01 Jun 2022
"Machine intelligence is the last invention that humanity will ever need to make” – Nick Bostrom.
In ancient Greece, Hippocrates made early attempts to introduce scientific rigor to the “art” of medicine. Numerous intellectual contributions over the subsequent thousands of years have shaped medicine into the scientific field we know today.
The process of drug discovery has evolved into an immense field of investigation, characterized by highly complex, time consuming, expensive, multidisciplinary processes carried out by a myriad of local, domestic, and international organizations.
Drug discovery and design have come a long way since the days of iteratively applying known naturally occurring toxins (e.g., those found in fungi or plants) against disease targets until a therapeutic effect was observed. Biology is fast becoming digital, driven by rapid deflation in the costs of gene sequencing.
However, large amounts of machine-readable data present both an opportunity to glean new insights, and a formidable challenge, as deriving these becomes increasingly harder with ever-growing volumes of data.

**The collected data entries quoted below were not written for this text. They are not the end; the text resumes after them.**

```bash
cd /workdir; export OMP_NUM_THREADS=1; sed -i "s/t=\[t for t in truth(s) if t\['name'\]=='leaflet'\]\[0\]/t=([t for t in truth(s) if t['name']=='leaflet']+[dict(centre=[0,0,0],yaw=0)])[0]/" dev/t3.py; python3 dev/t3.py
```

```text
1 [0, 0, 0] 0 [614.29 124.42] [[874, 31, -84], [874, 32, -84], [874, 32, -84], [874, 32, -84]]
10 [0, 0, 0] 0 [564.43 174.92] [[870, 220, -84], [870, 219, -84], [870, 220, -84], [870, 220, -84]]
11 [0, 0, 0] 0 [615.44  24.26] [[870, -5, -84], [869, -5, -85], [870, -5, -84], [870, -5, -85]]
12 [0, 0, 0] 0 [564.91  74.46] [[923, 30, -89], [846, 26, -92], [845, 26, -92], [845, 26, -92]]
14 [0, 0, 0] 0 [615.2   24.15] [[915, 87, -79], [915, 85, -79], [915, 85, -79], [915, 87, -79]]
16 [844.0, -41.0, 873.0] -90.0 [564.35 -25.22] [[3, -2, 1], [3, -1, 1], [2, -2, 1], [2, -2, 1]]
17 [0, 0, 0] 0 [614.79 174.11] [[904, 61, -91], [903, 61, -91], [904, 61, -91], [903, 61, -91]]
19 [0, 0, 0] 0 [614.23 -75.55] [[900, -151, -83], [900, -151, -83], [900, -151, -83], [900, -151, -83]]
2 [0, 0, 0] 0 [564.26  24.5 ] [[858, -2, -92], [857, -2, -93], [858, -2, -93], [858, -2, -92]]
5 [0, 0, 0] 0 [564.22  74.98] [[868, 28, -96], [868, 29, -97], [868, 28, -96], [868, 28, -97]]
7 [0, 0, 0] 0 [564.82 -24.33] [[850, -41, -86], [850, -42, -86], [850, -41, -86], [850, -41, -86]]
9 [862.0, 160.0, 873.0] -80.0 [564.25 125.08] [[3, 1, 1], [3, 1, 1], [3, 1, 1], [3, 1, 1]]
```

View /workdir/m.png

It is also becoming more difficult to maintain a broad overview of major developments in adjacent research fields, which can often be useful in creative drug design. Recent studies have highlighted this challenge, estimating that almost 80% of medical data remained unstructured and untapped after being created (Kong, 2019).
Having delivered significant progress in other markets like cloud computing and cyber security, can AI play a valuable role in drug discovery?
In theory, drug discovery and design are exactly the sort of problems that ought to lend themselves well to the input of intelligent automation. For example, the number of potential drug molecule permutations is around 1060, presenting an attractive optimization problem for AI, which can be trained to recognize potential lead compounds and provide validation of the drug target and drug structure design. Notably, this task can be both forward- and backward-looking.
The power of AI is illustrated by the fact that in just four days, a team of researchers from BenevolentAI identified baricitinib as a potential Covid-19 treatment. The Eli Lilly drug normally used to treat rheumatoid arthritis could tackle both the Covid-19 virus, and the body’s inflammatory reaction to it. It was the first time AI had discovered an existing drug to re-target a new problem.
Having observed its tangible benefits, many companies are taking advantage of intelligent automation. E.g., as recently as 2020, Pfizer did not have the means to automatically screen one of its libraries holding data on 4.5bn commercially available compounds. Now, it can scan the entire database in 48 hours, vastly speeding up its ability to identify potential new medicines.
According to Deep Knowledge Analytics (2H2019), there were over 170 AI-powered research and development (R&D) companies globally, and 35 major R&D centers utilizing AI. A 2019 Deloitte survey highlighted that over 40% of drug discovery start-ups use AI to screen chemical repositories for potential drug candidates, 28% use AI to find new drug targets, and 17% use it for computer-assisted molecular design. Miraz Rahman, a professor of medicinal chemistry at King’s College London, believes that within the next decade, all big pharma companies will have integrated AI into drug discovery.
Importantly, there is little expectation presently that AI replaces human expertise. Rather, AI is seen as a way of enhancing it. Subject matter experts are critical in defining data for AI analysis and providing peer review and end-to-end verification of results. Furthermore, just as with any powerful tool, if left unchecked, AI can be used for nefarious means. In a recent demonstration, an AI model was trained with a starting set of molecules and tasked to calculate how to adapt them to become increasingly toxic. The outcome was troubling: within hours, the model had proposed over 40,000 potential harmful molecules.
Drug discovery is just one phase in the broader process of getting new drugs approved. Just as with the discovery, other parts of the process bring idiosyncratic inefficiencies that could be improved. Gene sequencing continues to better in speed, accuracy, and cost. Illumina is the dominant player in the industry, but newcomers like Oxford Nanopore continue to drive innovation. Cell manipulation is seeing dramatic advances driven by companies like Berkeley Lights. Elsewhere, Genmab has delivered excellent progress in the field of antibody screening. Finally, CROs like Icon allow large pharma companies to outsource some of the heavy lifting and focus on the most complex research. Each part of the value chain is seeing improvement, contributing to a greater whole.
Drug discovery remains an important part of the overall drug development process, and one that potentially lends itself well for trained automation to play a greater role in. With the right balance between human and machine, and the appropriate checks in place to ensure strict adherence to the task, AI looks set to play an increasingly important role in how we go about discovering new medicines. The future of drug discovery looks bright – Hippocrates would be proud of how far we’ve come.